Man muss kein Soziologe sein, um die Folgen des Unesco-Adelsschlags für das Draußensitzen zu ahnen. Dialog zwischen Ehepartnern: „Liebling, in der Küche ist noch so viel Arbeit zu tun, könntest du mir helfen?“ – „Keine Zeit, mein Schatz, ich muss das immaterielle Kulturerbe der Menschheit pflegen“. Um auf Augenhöhe argumentieren zu können, muss der Alleingelassene nun darauf hoffen, dass irgendwann auch die Küchenarbeit-mit-Radiohören denselben Status erhält.

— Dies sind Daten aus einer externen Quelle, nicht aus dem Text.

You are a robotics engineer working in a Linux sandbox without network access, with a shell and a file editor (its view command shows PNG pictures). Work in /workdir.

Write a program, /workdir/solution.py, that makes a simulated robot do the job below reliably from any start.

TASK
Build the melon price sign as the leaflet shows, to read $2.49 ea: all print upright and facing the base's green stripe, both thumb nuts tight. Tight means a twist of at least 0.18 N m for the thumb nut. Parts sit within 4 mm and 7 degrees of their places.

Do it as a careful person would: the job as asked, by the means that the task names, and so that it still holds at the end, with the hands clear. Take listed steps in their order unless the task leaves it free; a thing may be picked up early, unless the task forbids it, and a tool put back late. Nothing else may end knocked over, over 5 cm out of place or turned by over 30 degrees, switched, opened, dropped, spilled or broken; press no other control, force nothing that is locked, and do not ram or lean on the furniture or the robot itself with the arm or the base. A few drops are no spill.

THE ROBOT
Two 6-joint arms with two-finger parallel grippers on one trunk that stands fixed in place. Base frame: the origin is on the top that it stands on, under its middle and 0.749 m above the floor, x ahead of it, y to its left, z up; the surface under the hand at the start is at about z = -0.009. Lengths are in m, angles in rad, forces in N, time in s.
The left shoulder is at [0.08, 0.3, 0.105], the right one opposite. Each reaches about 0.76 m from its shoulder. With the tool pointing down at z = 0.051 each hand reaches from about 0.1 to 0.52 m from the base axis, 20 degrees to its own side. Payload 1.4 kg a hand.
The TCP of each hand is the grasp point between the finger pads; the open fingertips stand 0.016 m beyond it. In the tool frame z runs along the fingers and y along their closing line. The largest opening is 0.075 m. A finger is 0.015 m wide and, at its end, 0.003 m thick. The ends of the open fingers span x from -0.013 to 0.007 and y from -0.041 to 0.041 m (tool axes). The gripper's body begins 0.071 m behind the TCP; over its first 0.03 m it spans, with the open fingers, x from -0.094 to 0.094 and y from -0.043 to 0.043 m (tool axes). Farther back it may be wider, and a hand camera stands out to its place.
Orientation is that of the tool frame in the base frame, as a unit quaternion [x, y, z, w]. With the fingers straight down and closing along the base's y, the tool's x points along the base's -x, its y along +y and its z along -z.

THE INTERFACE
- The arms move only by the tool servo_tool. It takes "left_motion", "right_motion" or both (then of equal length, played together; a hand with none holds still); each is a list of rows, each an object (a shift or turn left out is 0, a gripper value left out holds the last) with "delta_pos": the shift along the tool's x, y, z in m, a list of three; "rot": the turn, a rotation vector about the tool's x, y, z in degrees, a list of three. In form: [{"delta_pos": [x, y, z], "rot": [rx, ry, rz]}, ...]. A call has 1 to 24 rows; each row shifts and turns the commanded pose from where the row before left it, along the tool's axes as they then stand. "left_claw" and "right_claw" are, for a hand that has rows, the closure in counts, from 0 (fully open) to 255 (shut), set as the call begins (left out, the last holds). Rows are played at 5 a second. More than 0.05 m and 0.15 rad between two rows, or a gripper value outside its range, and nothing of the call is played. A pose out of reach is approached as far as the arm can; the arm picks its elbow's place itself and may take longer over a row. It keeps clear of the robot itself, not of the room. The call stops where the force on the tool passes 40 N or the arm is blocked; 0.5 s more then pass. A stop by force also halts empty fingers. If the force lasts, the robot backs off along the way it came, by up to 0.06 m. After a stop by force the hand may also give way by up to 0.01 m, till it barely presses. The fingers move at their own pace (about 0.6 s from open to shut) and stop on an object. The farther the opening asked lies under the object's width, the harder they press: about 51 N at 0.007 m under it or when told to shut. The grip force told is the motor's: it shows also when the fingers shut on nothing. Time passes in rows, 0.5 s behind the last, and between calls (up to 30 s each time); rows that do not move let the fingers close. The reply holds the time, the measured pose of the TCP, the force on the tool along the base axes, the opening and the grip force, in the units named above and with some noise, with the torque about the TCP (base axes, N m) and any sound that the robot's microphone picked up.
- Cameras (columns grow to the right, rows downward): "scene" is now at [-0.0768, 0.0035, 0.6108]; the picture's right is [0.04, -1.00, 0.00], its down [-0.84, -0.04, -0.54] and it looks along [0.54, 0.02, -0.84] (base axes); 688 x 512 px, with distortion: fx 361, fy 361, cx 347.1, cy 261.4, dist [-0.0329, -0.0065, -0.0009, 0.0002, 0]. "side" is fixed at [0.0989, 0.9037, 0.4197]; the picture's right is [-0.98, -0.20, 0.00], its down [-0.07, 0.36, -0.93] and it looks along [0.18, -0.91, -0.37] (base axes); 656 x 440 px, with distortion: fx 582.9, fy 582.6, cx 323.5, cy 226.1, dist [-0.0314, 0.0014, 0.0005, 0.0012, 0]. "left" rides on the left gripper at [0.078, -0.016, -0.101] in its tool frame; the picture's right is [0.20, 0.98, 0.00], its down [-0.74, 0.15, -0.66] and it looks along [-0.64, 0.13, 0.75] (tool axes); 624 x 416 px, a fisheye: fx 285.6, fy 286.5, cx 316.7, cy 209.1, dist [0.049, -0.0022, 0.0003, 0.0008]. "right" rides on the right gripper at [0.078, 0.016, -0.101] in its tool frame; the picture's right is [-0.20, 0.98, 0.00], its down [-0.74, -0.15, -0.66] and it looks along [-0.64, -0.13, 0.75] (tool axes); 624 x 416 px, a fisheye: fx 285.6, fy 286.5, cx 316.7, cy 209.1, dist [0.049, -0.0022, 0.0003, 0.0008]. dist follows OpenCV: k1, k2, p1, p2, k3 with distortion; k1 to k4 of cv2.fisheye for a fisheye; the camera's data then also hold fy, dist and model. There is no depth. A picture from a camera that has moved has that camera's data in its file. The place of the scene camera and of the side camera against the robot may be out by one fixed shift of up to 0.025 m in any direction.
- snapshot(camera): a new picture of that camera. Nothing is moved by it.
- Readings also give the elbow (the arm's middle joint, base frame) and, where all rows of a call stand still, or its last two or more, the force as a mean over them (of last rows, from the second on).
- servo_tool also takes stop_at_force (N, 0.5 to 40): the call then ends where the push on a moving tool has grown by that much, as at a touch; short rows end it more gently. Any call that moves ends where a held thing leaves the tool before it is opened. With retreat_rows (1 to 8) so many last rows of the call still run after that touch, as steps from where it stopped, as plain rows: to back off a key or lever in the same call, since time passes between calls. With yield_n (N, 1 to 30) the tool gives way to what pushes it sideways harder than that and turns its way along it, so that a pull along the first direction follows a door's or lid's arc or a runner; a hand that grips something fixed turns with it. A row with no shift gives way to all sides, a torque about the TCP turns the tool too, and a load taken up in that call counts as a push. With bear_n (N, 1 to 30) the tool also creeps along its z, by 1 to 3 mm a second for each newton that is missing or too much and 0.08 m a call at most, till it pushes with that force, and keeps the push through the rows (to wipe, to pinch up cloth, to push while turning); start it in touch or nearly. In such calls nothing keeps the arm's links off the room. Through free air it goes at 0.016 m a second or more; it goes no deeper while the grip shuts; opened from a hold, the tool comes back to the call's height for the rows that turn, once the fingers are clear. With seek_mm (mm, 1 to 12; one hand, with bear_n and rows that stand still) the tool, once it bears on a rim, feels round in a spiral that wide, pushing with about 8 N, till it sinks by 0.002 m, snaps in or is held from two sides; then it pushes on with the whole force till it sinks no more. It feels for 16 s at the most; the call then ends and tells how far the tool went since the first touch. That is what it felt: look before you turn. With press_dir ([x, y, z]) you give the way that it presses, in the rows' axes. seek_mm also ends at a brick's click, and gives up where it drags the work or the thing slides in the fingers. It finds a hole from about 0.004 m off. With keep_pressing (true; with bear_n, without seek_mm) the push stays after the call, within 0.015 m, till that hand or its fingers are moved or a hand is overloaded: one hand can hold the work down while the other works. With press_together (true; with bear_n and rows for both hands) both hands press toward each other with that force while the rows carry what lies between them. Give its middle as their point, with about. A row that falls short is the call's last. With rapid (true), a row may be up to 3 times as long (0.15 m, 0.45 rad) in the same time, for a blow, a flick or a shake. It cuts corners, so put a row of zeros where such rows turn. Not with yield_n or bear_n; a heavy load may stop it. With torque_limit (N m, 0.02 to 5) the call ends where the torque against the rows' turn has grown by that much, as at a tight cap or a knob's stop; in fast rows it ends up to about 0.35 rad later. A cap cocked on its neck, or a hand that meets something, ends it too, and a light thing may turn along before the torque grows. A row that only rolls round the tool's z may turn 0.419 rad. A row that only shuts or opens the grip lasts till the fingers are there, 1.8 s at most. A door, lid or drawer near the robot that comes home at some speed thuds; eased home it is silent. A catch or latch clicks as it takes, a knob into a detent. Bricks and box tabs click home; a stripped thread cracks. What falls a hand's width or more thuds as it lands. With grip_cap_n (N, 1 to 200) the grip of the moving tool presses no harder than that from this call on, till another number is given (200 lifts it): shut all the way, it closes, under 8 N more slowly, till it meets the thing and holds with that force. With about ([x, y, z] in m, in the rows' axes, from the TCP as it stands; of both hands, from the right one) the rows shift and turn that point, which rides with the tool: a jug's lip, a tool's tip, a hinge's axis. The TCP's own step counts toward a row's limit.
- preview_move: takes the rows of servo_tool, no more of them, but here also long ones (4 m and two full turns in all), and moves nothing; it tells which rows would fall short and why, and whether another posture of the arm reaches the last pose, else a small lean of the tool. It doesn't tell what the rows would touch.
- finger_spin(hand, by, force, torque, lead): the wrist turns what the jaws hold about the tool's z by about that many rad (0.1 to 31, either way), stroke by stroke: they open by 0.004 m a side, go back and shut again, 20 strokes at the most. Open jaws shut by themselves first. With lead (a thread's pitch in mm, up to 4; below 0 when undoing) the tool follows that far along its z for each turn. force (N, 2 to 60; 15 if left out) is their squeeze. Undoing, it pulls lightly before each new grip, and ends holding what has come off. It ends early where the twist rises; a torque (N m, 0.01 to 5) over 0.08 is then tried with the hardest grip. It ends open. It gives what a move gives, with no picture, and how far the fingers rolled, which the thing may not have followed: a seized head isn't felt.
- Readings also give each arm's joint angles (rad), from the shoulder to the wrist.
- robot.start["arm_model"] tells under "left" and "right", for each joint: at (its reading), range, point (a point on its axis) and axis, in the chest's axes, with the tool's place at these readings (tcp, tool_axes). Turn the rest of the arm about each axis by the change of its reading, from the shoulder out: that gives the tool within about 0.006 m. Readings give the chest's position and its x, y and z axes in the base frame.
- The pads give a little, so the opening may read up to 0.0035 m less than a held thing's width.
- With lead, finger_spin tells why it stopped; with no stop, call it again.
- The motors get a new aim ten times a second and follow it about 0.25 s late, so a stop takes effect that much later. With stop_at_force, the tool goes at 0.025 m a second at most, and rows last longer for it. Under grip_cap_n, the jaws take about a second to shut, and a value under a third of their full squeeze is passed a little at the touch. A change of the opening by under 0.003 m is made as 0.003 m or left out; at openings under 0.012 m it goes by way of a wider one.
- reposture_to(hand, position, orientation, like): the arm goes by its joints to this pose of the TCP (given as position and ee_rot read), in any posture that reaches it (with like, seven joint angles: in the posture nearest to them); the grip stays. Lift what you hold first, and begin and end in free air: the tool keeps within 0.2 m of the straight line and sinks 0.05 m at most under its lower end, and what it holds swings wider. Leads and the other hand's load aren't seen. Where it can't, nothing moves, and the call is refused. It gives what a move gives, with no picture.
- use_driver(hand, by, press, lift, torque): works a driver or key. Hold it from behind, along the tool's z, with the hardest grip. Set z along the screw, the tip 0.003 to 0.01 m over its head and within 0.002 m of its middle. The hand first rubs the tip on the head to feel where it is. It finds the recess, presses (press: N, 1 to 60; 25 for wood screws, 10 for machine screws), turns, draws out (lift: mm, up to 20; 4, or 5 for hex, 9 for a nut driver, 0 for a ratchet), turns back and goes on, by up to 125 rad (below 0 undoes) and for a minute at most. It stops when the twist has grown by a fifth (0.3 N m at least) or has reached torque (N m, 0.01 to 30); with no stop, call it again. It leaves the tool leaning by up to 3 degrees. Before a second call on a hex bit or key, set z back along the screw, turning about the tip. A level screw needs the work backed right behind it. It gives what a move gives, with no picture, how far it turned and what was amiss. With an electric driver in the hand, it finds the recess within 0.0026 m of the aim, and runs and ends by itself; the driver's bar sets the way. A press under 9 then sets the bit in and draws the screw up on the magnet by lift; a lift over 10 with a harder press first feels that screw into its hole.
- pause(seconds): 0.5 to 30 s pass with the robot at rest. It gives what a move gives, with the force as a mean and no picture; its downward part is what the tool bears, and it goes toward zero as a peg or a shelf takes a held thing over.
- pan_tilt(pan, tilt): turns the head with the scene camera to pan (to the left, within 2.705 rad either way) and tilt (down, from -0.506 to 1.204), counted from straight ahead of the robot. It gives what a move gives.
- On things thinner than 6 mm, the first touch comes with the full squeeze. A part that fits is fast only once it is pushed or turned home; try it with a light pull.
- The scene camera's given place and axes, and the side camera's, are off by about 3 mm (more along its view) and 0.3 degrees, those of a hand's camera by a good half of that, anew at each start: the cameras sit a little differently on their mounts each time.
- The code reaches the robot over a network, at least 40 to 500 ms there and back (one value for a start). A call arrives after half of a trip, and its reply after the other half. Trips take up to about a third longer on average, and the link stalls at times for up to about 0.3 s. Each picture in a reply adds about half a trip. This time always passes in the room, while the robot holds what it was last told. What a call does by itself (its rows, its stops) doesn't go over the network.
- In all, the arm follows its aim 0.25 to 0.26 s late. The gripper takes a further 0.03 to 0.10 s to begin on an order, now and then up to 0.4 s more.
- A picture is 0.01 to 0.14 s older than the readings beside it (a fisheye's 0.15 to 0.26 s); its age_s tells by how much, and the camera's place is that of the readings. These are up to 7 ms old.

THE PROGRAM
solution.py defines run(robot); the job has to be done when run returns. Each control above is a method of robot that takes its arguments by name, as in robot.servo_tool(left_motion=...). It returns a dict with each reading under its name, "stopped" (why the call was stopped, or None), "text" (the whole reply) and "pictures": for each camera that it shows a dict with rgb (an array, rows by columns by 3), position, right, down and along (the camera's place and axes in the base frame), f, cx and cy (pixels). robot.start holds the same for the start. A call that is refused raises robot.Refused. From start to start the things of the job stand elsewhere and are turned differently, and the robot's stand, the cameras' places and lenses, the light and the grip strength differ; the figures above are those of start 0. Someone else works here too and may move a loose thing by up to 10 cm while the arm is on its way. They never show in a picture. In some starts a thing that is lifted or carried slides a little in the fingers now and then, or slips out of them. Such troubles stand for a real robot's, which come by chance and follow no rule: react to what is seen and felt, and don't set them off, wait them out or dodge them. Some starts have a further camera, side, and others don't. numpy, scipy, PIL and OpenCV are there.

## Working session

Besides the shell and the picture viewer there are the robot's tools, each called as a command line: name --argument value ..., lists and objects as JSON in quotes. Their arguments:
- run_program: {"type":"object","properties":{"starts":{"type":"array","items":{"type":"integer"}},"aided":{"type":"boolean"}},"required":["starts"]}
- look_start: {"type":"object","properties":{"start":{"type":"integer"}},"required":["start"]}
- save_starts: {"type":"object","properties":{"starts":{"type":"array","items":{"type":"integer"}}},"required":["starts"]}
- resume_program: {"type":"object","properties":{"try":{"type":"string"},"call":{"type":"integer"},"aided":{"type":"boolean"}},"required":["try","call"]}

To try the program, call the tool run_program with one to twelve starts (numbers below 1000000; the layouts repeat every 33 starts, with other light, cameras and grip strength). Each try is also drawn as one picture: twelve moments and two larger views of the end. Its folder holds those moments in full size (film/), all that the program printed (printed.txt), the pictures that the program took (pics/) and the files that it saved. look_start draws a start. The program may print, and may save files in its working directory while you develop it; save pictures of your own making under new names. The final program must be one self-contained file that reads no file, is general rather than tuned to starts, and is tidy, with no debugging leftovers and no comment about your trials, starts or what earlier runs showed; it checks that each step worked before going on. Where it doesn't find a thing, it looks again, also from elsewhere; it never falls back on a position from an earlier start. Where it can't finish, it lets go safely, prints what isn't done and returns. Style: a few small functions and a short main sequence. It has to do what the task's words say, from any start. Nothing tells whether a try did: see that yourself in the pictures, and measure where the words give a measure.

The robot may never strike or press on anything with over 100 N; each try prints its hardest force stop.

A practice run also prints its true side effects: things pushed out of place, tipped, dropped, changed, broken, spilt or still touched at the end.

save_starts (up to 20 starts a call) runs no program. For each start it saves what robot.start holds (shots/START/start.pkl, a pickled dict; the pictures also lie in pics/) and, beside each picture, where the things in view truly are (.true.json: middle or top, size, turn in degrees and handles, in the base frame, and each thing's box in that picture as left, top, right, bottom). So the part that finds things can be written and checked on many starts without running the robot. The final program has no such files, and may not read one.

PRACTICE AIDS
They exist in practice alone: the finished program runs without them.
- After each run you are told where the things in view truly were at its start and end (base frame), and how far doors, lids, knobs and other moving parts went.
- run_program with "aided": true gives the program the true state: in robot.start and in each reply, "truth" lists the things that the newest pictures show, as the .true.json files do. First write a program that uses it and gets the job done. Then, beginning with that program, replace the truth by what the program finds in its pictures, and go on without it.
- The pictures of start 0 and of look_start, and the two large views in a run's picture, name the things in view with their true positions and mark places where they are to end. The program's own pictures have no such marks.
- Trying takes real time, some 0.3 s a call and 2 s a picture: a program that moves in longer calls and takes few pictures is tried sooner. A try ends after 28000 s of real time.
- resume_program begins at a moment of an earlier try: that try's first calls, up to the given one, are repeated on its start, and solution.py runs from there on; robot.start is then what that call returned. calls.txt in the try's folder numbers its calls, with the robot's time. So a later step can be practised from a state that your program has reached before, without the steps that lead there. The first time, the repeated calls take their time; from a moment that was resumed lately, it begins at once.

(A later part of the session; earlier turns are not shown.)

Dabei fällt mir eine Drinnensitzen-Anekdote ein, aus meinen Anfängen im Journalismus. Damals, ohne Internet, konnte sich der Schlussredakteur noch ungestraft Scherze erlauben. Wenn beispielsweise über den Fernschreiber der Nachrichtenagentur einen ganzen Tag lang keine ausreichend kuriose Meldung für die letzte Seite hereinkam, hat er einfach eine erfunden. Im konkreten Fall dachte er sich die Geschichte eines offenbar schlecht beheizten Kinos in Sibirien aus, dessen Besucher im Lauf des Films regelmäßig an ihren Sitzen festfroren und am Ende der Vorstellung vom Personal losgeeist werden mussten.

Wenn ich drüber nachdenke: Vielleicht war die Geschichte gar nicht erfunden …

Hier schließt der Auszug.